Karachi: Business community, represented by multiple trade bodies, supports closer trade ties with India, but the drug sector anticipates an adverse impact on local production.
The industry has projected its position in its interaction with the government and media on several occasions over the past few months as Pakistan is believed to be inching towards awarding non-discriminatory market access (NDMA) status to India this month.
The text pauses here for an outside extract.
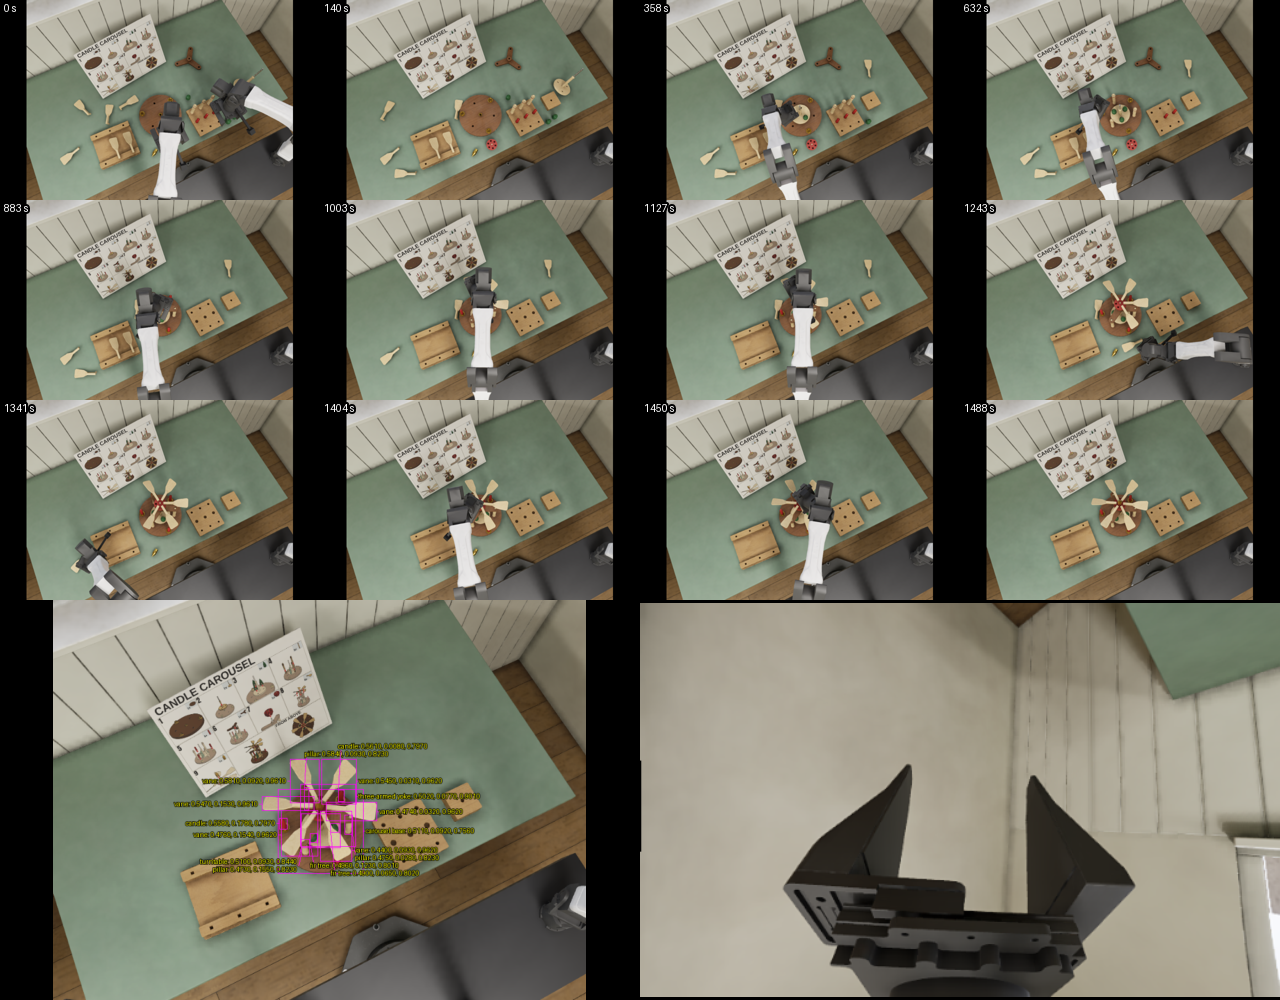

According to a presentation made by the Pakistan Pharmaceutical Manufacturers Association (PPMA), vast difference exists in the dynamics of drug sector in India and Pakistan. Pakistan’s pharma industry is worth $2 versus $40bn Indian industry and exports fetch $200m here against $20bn in India.
Due to sheer size of Indian economy/generic industry, the neighbouring country has huge economies of scale while Pakistan would be unable to compete on equal basis in Indian market.
Dr Waheed said that MNCs would shut down their plants and serve market from their facilities across the border.
Currently a lot of toll-manufacturing for MNCs is done by local medicine makers and the business will too shift to India.
After the initial dumping period in which low-cost players are driven out, prices will go up again.
Out of 700 manufacturing units, 70pc will shut down, creating unemployment, besides causing government’s revenue losses.
Some of the major obstacles in free or bilateral trade with India are existence of non-tariff barriers, trust deficit, specific visa regimes, no direct banking channels etc.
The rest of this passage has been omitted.